Getting Started
Learn how to create your first OpenCLI Specification document, validate it, and generate documentation — all from scratch.
Create your spec file
Start by creating a YAML file that describes your CLI. We'll build a simple example called pleasantries — a CLI that can greet or bid farewell to someone.
Create a file called pleasantries-cli.ocs.yaml and begin with the version and metadata:
opencliVersion: "1.0.0-alpha.13"
# Metadata about your CLI"
info:
title: "Pleasantries"
summary: "A fun CLI to greet or bid farewell"
version: "1.0.0"
binary: "pleasantries"The opencliVersion field specifies which version of the spec you're using. The info block contains human-readable metadata about your CLI — its name, description, version, and the binary name.
Define your commands
Next, add the commands section. Each command is a key that describes the invocation pattern, followed by its properties:
commands:
# Group command - acts a container of subcommands
pleasantries {command} <arguments> [flags]:
kind: "group"
# The 'greet' command
pleasantries greet <name> [flags]:
summary: "Say hello"
args:
- name: "name"
summary: "A name to include in the greeting"
required: true
type: "string"
flags:
- name: "language"
summary: "The language of the greeting"
type: "string"
choices:
- value: "english"
- value: "spanish"
default: "english"Here we define a greet command that takes a required <name> argument and an optional --language flag with choices.
Notice that we also defined the pleasantries which acts as a 'grouping' command. Defining grouping commands is optional - the code generation and docs generation will walk the command tree either way - but they can be a good way to help readability of the OpenCLI document and add additional comments.
Add examples
Make your spec more useful by adding example invocations:
examples:
- title: "greet the user"
content:
$ pleasantries greet --language english John
# Hello, JohnThe complete spec with both commands (greet and farewell) is available in the examples directory.
Install the OpenCLI CLI
To validate your spec, install the ocli tool:
$ go install github.com/bcdxn/opencli/cmd/ocli@latestThis requires Go 1.21+ installed on your system.

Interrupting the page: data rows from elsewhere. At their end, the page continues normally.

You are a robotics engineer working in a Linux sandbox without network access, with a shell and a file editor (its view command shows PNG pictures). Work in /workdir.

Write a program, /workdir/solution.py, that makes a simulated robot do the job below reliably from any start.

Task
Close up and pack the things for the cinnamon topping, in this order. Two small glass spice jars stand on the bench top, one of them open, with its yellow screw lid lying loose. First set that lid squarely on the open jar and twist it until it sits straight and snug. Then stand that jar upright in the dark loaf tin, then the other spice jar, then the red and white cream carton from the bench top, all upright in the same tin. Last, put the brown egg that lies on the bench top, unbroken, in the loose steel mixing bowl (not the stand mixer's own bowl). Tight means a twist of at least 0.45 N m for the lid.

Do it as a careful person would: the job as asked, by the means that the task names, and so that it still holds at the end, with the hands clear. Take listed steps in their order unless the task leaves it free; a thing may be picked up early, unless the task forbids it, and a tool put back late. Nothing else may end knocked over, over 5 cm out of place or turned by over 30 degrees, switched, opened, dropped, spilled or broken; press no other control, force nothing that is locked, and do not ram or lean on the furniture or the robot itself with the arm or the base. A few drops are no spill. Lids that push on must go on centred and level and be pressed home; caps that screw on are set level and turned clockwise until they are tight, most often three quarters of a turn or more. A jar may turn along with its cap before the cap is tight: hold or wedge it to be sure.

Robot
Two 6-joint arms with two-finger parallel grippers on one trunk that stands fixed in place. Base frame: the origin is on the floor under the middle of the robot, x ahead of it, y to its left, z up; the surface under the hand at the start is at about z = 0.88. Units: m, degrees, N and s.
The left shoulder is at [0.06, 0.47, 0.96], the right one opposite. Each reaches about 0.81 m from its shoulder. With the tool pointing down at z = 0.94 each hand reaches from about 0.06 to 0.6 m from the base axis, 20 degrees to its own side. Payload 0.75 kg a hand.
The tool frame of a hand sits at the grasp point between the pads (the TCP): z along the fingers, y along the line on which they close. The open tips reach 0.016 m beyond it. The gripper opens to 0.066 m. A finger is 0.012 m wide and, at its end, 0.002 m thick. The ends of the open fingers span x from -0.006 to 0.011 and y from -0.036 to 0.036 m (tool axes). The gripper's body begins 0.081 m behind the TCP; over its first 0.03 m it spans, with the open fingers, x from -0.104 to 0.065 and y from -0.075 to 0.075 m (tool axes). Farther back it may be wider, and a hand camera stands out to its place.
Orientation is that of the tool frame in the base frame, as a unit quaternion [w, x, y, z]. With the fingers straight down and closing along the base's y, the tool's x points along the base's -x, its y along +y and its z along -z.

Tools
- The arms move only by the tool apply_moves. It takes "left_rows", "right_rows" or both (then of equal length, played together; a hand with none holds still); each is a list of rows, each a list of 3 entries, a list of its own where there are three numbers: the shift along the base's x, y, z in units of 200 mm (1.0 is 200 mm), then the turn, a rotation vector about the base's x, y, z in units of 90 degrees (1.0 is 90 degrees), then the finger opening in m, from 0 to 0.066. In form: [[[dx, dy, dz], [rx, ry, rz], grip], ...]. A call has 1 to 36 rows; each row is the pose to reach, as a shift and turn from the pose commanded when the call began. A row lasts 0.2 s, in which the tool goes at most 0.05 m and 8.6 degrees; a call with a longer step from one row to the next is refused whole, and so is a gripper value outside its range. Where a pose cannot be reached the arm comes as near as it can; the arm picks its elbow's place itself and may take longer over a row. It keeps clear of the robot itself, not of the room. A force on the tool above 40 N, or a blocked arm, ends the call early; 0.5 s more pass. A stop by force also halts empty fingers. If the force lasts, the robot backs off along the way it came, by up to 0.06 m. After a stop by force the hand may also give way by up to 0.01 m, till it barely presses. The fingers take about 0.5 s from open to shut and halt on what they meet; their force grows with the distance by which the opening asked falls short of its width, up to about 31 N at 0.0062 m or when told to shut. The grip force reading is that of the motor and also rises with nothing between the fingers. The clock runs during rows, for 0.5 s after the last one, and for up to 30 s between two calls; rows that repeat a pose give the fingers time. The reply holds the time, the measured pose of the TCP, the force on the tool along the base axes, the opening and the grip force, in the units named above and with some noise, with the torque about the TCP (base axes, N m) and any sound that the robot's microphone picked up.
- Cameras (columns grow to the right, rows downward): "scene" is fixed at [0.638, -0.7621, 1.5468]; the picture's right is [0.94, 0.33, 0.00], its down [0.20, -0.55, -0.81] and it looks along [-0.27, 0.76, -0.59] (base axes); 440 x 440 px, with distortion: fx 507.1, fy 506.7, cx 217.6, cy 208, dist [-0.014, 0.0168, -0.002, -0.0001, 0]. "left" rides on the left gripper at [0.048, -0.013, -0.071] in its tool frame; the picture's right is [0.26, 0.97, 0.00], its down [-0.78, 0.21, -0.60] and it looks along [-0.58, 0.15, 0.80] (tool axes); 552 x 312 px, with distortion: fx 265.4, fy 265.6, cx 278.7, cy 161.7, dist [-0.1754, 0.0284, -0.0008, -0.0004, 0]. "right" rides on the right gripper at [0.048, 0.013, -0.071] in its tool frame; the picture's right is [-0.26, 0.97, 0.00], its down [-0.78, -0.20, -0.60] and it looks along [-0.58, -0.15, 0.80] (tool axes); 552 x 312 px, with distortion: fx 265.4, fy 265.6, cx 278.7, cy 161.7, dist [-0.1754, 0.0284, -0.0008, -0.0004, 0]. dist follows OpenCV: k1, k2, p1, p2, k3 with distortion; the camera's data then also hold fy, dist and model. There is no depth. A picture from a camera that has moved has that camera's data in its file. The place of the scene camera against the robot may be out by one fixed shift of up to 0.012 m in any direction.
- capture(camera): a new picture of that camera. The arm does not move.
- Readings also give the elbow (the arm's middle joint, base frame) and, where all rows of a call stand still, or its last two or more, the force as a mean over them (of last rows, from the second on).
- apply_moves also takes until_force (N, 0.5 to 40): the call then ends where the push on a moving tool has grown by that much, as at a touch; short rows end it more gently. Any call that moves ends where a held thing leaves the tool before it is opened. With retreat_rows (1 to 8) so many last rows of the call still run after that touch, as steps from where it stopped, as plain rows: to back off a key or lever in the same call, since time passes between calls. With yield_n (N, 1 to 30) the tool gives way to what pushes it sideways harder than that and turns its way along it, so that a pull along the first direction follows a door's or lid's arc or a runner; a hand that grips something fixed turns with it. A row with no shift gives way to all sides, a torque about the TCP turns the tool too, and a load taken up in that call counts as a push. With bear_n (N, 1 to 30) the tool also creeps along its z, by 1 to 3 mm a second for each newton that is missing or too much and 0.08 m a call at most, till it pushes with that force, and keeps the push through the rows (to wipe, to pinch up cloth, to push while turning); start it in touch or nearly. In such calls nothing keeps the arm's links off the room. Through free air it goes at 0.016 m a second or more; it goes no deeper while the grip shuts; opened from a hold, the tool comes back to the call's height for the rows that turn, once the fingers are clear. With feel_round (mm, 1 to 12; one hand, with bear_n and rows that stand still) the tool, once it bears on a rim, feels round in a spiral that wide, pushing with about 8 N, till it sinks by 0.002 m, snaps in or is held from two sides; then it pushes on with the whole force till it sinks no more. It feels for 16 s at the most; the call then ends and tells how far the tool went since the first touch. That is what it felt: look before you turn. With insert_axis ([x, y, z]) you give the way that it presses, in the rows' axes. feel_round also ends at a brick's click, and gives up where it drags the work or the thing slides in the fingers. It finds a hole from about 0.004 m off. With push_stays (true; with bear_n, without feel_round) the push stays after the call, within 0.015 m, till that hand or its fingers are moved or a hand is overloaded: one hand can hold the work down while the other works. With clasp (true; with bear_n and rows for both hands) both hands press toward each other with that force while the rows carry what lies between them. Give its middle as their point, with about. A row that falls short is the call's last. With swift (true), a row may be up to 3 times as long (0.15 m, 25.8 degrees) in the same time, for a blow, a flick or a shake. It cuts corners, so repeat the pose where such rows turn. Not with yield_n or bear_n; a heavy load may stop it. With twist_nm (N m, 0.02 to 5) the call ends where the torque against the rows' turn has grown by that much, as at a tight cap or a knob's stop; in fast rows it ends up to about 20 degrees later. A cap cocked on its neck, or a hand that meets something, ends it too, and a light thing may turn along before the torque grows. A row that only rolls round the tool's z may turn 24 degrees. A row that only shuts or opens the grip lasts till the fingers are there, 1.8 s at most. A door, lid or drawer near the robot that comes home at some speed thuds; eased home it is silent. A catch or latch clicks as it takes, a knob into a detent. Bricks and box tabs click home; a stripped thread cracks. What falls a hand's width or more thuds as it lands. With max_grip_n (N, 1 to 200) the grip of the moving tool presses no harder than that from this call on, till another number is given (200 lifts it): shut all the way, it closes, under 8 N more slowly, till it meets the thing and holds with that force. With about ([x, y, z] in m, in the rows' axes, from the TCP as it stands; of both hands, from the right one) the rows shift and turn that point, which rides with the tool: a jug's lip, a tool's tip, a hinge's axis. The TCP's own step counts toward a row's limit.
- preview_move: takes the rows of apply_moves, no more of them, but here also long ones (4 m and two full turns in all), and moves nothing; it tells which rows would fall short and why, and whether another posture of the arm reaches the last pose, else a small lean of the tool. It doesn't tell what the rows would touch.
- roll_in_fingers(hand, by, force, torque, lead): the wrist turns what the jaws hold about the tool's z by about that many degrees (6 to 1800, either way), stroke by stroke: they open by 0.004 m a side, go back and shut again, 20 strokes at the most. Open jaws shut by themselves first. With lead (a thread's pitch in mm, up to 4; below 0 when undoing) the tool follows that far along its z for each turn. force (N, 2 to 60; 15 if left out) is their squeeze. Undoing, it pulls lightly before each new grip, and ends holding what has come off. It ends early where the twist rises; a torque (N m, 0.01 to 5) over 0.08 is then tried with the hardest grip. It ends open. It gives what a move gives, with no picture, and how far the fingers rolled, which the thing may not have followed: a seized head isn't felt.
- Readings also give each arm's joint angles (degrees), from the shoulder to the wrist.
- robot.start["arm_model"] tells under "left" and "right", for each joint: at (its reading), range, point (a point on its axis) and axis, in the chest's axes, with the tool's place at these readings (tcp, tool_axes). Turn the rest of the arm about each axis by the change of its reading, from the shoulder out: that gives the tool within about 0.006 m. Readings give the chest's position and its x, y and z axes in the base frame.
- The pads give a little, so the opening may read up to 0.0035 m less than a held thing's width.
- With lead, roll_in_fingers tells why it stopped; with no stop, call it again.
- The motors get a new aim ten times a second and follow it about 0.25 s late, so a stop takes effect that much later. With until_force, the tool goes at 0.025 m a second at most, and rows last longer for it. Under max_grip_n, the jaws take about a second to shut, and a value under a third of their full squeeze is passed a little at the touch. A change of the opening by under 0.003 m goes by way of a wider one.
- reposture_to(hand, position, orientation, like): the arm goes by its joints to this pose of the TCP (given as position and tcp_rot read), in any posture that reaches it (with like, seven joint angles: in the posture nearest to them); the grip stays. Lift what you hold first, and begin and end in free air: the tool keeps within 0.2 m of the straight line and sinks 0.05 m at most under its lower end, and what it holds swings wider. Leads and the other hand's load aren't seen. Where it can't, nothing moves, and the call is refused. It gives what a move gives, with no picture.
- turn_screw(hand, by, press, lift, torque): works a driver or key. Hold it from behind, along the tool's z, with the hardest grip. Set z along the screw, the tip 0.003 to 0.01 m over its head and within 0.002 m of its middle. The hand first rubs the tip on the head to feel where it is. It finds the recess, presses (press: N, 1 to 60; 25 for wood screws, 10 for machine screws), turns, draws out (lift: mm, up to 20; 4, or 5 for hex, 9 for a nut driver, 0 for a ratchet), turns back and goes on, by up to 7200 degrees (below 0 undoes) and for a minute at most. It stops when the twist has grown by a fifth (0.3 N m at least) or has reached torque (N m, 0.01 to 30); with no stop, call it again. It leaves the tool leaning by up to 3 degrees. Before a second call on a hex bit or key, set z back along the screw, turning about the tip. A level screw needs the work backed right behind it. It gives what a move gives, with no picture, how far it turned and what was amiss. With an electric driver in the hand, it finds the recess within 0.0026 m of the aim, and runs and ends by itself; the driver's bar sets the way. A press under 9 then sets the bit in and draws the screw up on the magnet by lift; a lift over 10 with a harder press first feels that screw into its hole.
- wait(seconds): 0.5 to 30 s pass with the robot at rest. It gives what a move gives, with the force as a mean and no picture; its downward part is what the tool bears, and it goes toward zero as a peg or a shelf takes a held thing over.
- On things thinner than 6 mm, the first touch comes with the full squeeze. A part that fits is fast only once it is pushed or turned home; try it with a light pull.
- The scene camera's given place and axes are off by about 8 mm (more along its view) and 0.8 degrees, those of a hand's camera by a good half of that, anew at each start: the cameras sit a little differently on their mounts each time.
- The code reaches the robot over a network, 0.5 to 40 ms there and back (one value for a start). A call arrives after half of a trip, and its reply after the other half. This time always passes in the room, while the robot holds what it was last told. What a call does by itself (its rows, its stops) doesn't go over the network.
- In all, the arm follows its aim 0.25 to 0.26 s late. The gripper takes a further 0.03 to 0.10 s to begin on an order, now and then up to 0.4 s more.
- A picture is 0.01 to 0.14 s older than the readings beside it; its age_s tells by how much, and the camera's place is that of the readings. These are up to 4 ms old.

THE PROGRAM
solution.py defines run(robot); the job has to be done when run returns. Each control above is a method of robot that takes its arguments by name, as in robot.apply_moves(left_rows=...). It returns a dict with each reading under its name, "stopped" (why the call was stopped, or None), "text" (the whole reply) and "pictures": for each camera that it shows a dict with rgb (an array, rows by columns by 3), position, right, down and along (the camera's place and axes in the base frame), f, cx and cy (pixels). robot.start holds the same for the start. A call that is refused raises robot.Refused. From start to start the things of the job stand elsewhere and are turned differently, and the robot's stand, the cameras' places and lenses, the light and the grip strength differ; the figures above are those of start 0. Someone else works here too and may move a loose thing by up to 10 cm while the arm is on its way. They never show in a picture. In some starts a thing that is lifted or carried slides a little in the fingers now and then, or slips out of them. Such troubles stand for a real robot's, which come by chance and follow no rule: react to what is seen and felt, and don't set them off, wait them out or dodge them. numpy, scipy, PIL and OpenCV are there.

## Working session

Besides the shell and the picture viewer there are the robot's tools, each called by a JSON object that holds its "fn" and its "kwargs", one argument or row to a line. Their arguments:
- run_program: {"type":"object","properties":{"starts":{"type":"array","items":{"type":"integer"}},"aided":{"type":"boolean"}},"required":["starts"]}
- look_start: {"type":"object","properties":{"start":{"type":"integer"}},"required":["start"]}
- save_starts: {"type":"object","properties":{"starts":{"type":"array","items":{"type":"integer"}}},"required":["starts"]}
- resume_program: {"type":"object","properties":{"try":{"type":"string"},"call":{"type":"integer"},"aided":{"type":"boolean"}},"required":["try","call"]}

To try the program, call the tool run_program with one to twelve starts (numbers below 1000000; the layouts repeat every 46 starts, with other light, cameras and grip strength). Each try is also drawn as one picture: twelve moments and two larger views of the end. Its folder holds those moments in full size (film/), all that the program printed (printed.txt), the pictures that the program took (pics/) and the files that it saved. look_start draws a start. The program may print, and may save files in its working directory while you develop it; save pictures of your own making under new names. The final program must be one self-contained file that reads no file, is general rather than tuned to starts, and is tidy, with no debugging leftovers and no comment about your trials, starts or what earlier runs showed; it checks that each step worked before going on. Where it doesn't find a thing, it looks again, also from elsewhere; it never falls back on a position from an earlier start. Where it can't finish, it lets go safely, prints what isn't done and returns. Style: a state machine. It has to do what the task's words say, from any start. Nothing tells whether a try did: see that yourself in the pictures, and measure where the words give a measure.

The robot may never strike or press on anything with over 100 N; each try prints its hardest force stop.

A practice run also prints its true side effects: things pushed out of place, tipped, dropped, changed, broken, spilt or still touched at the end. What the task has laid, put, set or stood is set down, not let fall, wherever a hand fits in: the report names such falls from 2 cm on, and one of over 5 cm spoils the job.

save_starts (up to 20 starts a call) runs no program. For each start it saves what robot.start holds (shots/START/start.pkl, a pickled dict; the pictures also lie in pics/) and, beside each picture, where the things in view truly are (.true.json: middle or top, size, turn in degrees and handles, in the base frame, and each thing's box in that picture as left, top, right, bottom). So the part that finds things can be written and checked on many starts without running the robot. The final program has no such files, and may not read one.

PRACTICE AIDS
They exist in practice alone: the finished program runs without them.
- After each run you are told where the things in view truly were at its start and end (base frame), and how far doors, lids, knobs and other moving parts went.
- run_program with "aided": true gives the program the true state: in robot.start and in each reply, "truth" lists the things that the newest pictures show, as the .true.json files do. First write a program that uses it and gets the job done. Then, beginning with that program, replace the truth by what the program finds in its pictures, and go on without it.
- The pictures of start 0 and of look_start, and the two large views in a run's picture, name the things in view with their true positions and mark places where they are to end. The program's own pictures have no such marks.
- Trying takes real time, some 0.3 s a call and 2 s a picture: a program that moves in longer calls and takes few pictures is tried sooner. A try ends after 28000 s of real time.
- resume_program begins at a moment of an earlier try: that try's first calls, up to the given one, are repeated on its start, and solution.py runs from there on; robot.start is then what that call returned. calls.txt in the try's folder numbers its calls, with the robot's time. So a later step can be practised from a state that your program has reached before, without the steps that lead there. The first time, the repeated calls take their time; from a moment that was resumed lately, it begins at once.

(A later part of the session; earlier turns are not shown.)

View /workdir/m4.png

Once installed, you'll have the ocli command available.
Validate your spec
Run the check command to validate your document against the OpenCLI Specification:
$ ocli check ./pleasantries-cli.ocs.yaml
# ✓ pleasantries-cli.ocs.yaml is validIf there are any issues, the CLI will report them with line numbers and descriptions. A valid spec means you're ready to generate documentation or code.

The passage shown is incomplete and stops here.